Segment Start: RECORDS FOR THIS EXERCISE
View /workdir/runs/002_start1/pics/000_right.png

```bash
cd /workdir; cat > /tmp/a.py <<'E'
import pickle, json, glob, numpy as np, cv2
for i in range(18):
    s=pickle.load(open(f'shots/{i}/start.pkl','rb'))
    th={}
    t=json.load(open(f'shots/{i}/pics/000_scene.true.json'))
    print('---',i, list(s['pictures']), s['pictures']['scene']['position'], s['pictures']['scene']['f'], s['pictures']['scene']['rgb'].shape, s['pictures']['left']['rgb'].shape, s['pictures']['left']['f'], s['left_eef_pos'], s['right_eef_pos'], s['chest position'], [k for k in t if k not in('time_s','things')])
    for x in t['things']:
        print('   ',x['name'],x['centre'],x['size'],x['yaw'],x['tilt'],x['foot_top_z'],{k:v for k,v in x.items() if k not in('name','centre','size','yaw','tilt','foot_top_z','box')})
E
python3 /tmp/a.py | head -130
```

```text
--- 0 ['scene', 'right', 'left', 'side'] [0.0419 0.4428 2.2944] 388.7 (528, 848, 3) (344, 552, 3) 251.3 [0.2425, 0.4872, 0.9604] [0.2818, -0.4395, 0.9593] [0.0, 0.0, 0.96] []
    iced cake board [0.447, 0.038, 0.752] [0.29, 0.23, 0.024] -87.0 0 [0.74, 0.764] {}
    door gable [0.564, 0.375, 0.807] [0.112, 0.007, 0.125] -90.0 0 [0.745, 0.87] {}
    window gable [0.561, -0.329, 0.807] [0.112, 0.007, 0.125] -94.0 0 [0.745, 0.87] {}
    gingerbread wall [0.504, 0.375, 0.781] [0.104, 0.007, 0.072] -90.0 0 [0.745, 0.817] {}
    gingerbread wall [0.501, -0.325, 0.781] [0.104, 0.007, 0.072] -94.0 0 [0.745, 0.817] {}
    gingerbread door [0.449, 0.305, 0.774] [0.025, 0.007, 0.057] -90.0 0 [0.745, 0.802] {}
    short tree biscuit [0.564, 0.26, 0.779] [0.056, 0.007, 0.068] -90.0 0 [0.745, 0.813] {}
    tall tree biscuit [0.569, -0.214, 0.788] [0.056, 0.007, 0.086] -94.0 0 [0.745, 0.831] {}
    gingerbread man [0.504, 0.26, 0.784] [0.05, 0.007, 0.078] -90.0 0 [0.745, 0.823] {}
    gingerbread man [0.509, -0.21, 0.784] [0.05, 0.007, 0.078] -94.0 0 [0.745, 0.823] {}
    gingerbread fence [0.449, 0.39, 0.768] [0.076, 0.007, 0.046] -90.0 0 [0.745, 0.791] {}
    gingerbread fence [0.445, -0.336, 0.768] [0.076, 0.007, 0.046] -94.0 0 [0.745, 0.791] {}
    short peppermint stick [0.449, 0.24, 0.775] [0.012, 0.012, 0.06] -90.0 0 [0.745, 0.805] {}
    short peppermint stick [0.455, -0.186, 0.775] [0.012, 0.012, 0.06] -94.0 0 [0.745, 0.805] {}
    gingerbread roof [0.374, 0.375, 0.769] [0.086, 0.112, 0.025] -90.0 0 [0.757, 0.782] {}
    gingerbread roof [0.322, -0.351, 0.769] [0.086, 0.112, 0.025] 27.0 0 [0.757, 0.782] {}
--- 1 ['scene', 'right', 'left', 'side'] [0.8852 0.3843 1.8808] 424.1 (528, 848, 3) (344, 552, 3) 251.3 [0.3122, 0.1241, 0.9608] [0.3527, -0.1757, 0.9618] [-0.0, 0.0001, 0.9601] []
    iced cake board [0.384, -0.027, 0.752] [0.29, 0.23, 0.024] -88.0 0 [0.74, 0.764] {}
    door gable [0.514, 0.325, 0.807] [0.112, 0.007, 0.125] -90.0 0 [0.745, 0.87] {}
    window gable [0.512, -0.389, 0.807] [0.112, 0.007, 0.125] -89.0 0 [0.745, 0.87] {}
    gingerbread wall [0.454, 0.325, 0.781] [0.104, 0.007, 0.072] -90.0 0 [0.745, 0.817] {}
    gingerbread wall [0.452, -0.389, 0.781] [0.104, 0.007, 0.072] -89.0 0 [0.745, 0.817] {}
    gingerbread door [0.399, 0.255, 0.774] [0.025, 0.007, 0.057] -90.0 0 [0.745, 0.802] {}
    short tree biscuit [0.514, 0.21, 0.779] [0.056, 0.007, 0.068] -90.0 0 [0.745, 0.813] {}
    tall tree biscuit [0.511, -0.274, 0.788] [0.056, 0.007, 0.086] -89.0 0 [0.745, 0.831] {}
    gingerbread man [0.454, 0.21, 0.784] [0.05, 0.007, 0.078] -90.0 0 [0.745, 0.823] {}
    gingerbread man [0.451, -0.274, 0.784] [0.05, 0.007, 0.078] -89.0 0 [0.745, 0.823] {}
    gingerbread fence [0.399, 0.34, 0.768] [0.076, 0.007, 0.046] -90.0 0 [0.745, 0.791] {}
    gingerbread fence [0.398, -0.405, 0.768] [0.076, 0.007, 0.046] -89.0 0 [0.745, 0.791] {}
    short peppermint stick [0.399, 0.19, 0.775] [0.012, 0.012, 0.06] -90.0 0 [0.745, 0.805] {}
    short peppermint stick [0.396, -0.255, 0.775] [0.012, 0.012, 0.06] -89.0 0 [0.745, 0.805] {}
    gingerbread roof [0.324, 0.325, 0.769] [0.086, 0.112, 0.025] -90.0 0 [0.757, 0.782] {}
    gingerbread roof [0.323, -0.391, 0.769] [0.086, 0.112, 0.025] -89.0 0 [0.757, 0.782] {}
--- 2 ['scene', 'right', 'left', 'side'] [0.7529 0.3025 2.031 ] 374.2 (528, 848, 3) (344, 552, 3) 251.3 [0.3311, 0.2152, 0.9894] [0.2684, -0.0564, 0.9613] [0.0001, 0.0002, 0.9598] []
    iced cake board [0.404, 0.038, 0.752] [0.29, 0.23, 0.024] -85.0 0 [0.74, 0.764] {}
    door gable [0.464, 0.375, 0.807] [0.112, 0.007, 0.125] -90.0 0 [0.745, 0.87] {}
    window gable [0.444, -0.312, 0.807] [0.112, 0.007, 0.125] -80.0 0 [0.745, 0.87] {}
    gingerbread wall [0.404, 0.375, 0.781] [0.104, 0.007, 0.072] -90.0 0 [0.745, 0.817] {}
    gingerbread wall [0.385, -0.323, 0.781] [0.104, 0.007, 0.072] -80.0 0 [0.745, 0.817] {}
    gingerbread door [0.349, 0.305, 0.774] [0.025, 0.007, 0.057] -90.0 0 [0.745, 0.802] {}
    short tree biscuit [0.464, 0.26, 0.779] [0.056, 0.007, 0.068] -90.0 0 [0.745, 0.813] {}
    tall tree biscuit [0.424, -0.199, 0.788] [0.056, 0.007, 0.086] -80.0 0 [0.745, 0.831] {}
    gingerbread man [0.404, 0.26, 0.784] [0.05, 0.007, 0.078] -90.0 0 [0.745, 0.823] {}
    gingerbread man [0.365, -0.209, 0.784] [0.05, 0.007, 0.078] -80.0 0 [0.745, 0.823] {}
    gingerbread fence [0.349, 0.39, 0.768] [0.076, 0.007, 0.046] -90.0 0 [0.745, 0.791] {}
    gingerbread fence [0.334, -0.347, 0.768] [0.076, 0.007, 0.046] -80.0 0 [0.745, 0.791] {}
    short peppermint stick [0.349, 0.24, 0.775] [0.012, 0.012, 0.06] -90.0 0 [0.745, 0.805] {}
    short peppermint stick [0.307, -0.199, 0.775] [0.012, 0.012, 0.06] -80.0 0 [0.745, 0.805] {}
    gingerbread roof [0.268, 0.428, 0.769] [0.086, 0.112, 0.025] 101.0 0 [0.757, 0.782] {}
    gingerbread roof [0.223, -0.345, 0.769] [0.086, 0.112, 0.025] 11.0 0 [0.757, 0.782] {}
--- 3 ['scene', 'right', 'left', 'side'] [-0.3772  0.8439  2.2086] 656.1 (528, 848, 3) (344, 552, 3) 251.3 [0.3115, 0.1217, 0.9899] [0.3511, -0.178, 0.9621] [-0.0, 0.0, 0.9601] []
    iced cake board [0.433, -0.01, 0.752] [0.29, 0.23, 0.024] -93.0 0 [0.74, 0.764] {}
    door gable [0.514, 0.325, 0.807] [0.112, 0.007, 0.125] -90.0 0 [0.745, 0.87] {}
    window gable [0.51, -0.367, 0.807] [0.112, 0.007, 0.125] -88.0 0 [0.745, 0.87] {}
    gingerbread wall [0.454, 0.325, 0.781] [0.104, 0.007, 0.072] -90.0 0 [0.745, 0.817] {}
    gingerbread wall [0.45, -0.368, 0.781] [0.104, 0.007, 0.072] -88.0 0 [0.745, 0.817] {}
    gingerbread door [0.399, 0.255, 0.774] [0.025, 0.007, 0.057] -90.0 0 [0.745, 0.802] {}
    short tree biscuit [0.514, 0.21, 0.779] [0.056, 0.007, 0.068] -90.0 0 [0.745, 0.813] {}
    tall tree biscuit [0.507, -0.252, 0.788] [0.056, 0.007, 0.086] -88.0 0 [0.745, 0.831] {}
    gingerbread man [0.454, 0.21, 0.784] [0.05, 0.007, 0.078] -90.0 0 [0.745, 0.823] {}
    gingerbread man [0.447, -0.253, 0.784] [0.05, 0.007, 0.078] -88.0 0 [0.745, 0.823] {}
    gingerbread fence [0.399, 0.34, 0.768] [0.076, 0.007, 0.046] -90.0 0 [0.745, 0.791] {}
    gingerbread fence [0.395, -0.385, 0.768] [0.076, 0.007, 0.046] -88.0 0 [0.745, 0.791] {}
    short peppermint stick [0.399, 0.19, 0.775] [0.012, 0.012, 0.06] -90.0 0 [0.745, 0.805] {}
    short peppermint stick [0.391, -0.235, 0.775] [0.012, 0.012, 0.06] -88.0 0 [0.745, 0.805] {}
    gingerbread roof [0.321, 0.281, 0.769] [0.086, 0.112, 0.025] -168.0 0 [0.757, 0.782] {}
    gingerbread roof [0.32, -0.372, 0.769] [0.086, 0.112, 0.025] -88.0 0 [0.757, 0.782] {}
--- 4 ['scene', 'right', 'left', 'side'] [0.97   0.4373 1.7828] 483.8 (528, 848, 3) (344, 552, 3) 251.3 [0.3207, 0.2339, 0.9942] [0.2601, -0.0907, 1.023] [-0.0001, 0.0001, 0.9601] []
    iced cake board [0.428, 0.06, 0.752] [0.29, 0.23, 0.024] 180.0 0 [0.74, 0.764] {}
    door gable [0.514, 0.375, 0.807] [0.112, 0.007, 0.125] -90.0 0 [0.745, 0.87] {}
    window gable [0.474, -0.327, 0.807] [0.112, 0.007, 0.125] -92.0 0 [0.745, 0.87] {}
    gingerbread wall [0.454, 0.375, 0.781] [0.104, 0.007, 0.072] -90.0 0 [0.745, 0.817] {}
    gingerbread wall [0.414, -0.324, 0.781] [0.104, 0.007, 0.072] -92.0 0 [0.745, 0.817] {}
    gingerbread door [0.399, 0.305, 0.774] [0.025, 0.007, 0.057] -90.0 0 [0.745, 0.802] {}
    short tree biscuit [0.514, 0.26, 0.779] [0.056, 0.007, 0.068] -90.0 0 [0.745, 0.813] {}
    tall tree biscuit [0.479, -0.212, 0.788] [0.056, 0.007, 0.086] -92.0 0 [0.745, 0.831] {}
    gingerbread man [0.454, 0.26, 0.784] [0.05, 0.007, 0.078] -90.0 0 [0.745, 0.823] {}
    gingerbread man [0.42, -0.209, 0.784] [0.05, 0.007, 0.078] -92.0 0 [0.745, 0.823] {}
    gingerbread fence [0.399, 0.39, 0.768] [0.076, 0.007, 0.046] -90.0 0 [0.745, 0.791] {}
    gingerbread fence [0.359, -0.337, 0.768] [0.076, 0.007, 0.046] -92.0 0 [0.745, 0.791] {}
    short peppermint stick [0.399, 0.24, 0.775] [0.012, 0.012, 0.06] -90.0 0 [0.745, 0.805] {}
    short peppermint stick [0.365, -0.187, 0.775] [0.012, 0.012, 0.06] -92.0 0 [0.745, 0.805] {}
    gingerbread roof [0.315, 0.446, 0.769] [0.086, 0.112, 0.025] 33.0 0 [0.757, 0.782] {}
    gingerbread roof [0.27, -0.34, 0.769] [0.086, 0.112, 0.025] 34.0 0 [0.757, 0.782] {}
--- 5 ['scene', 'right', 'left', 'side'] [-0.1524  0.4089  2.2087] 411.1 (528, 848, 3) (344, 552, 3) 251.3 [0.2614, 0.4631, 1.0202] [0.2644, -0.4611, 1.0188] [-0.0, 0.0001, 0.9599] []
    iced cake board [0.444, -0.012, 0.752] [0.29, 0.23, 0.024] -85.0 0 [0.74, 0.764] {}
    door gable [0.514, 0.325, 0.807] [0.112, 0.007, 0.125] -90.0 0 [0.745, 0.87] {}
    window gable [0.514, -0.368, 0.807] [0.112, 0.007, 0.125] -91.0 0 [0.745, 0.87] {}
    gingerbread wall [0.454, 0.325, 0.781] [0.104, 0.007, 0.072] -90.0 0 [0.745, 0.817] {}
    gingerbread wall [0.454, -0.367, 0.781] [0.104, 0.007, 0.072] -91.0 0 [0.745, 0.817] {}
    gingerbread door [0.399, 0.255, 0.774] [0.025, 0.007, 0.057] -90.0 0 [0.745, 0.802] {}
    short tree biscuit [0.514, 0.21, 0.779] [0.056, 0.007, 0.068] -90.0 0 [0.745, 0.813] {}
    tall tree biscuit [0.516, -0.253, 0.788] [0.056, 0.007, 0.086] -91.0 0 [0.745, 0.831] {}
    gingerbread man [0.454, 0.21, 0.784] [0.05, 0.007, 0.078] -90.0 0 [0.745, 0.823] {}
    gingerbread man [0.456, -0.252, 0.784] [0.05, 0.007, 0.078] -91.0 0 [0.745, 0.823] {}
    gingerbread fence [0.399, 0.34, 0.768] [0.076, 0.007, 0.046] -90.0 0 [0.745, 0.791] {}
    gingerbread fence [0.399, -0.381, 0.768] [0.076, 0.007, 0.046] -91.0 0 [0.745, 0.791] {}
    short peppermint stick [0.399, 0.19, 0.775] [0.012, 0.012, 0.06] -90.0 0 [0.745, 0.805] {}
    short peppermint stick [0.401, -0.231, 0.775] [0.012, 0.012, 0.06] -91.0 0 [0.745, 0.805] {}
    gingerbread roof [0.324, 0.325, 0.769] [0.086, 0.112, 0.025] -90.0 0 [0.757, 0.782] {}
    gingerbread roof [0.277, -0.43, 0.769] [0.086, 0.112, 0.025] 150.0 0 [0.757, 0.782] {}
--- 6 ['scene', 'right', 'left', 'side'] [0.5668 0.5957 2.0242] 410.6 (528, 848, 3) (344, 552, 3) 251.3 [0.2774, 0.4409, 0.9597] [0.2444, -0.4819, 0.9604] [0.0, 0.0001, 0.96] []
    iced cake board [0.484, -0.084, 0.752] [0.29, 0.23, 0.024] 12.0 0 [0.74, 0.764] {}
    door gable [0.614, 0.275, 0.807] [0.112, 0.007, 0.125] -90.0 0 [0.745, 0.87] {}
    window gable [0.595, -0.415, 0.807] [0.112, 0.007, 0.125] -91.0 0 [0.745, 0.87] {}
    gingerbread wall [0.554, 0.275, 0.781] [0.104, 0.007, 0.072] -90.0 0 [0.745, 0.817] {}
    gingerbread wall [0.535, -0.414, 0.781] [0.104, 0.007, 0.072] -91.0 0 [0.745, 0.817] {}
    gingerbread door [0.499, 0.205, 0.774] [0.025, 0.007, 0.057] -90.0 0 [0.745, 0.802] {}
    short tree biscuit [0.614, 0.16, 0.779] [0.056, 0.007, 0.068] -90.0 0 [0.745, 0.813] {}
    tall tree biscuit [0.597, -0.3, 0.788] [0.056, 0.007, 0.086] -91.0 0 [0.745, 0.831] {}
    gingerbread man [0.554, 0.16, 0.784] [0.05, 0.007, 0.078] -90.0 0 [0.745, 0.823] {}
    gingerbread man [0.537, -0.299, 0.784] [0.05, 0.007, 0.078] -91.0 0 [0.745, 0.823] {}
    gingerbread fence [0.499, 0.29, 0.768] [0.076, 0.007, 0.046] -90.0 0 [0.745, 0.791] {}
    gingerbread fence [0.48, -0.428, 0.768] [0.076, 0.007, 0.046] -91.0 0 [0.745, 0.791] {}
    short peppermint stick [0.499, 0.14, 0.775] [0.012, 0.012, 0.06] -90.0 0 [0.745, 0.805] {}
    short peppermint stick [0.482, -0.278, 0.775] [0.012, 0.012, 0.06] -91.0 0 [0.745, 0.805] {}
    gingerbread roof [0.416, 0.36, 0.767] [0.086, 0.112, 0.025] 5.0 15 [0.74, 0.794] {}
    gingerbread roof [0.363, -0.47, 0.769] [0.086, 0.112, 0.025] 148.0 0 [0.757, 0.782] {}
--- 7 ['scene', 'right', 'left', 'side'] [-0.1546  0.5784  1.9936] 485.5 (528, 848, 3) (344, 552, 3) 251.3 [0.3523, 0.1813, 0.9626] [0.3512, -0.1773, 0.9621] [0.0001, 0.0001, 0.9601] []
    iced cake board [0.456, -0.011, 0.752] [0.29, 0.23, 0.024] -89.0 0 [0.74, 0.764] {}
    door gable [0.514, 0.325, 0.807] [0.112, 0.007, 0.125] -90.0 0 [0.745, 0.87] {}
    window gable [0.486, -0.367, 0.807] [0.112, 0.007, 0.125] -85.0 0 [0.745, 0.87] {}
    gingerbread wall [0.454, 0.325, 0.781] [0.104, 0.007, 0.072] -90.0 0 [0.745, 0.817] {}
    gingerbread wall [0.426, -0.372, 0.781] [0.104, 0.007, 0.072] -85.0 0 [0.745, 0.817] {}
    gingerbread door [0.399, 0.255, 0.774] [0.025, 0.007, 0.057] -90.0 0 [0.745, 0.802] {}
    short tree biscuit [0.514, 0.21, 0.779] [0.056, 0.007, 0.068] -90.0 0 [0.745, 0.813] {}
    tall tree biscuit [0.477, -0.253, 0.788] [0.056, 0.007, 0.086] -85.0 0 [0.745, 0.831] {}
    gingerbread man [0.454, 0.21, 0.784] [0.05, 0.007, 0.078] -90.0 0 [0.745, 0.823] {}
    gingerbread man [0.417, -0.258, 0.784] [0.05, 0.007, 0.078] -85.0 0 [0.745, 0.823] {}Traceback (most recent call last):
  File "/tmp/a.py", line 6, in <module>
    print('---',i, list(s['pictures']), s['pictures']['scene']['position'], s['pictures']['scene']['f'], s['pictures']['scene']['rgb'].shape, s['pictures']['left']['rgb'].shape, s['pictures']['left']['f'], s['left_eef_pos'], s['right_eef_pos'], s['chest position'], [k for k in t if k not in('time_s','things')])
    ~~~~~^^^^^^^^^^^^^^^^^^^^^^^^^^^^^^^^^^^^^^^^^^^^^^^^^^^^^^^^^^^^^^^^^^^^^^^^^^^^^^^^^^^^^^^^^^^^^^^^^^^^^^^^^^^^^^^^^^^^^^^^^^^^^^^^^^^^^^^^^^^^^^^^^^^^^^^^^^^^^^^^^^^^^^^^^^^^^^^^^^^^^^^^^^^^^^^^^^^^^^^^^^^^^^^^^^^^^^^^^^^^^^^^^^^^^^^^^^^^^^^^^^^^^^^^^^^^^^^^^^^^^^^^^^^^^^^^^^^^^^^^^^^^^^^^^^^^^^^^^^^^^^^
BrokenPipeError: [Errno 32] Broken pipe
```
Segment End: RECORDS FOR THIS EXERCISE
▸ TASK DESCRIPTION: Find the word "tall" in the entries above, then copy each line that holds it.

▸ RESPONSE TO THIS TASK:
    tall tree biscuit [0.569, -0.214, 0.788] [0.056, 0.007, 0.086] -94.0 0 [0.745, 0.831] {}
    tall tree biscuit [0.511, -0.274, 0.788] [0.056, 0.007, 0.086] -89.0 0 [0.745, 0.831] {}
    tall tree biscuit [0.424, -0.199, 0.788] [0.056, 0.007, 0.086] -80.0 0 [0.745, 0.831] {}
    tall tree biscuit [0.507, -0.252, 0.788] [0.056, 0.007, 0.086] -88.0 0 [0.745, 0.831] {}
    tall tree biscuit [0.479, -0.212, 0.788] [0.056, 0.007, 0.086] -92.0 0 [0.745, 0.831] {}
    tall tree biscuit [0.516, -0.253, 0.788] [0.056, 0.007, 0.086] -91.0 0 [0.745, 0.831] {}
    tall tree biscuit [0.597, -0.3, 0.788] [0.056, 0.007, 0.086] -91.0 0 [0.745, 0.831] {}
    tall tree biscuit [0.477, -0.253, 0.788] [0.056, 0.007, 0.086] -85.0 0 [0.745, 0.831] {}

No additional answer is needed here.